Niet dat de kamers zo veel voorstellen, het uitzicht oogverblindend is of het ontbijt om over naar huis te schrijven is. Wel voelt het allemaal uitermate vertrouwd aan, alsof we hier altijd al onze vakanties versleten. Pottery maakt het soort postpunk / newwave waar je coole nonkel fan van is en die jij eigenlijk ook steeds meer begint te appreciëren. Vooral namen uit de iconische New Yorkse CBGB-club zoals Talking Heads, Blondie en Television duiken op in het referentiekader.
De vergelijkingen stoppen echter niet in het verleden. Qua recente bands komt Parquet Courts het dichtst in de buurt. Pottery tourde al met hen en schakelde hun oude producer Jonathan Schenke in, die ook al met bevriende postpunkers Bodega samenwerkte. Het zorgt voor extra herkenbaarheid voor al wie ook in de 21ste eeuw de New Yorkse postpunkscene volgt.
Dat zou natuurlijk al snel als onorigineel en suf bestempeld kunnen worden, ware het niet dat de nummers zo verdomd goed en catchy zijn. Ik omschrijf dit debuut gemakshalve als de beste Talking Heads-plaat die Talking Heads dit jaar niet uitbrengt, en dat is voor zowel Pottery als Talking Heads een compliment. Luister naar ‘Hot heater’ (die tempowissel halverwege) of de dolle rit die ‘Texas drums pt I & II’ is. Tenzij je allergisch bent aan koebellen ga je hier heel goed op gaan. Ook het nijdige ‘Under the wires’, de samenzang in het hinkelende ‘What’s in fashion’ en het intens nerveuze ‘Take your time’ maken het moeilijk om stil te blijven zitten.

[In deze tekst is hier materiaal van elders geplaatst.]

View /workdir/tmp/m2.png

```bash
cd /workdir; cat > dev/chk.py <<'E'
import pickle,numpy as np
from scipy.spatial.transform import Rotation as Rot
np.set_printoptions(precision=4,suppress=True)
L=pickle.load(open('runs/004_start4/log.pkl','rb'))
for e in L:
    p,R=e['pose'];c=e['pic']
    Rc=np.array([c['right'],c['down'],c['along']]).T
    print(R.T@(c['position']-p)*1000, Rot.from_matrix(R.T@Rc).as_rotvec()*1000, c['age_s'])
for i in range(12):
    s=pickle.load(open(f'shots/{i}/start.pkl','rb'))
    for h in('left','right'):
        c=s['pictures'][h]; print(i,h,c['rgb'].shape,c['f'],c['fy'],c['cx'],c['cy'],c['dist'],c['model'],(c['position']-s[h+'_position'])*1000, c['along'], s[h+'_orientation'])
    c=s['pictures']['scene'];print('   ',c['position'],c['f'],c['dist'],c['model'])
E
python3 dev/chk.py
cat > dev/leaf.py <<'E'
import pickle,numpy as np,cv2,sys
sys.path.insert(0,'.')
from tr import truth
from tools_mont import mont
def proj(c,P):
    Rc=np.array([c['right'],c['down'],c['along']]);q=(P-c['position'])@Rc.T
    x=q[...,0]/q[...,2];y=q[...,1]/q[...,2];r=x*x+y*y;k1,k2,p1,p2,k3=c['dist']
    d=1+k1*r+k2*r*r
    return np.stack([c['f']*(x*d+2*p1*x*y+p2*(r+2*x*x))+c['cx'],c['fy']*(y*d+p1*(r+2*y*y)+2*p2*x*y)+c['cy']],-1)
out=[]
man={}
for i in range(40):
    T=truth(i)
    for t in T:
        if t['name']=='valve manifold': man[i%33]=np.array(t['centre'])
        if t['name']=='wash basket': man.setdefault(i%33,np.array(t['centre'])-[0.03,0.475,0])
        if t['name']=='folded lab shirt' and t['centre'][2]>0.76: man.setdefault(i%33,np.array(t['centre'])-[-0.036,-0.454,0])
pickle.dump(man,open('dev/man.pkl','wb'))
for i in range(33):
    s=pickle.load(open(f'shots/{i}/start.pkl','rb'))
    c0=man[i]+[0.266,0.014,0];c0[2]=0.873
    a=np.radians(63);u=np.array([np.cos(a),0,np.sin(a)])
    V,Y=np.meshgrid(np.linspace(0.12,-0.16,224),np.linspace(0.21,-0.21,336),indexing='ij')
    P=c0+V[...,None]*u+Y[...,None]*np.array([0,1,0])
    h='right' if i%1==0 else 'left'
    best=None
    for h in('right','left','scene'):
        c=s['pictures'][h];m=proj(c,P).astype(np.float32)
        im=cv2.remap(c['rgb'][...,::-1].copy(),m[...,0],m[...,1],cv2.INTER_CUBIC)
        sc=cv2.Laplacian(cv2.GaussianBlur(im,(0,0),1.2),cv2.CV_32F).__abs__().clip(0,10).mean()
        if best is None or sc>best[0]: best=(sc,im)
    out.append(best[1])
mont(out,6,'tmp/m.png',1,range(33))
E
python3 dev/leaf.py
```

Afsluiter ‘Hot like jungle’ doet de deur van dit motel zachtjes dicht, maar je hebt meteen zin om blokje rond te lopen en weer naar binnen te stormen.
Met dit debuut maakt Pottery meteen indruk. Het vijftal bewijst dat originaliteit of vernieuwing niet essentieel zijn wanneer je over een verzameling steengoeie nummers beschikt. Hopelijk kunnen we er snel op zweten in een volgepakte club of festivaltent.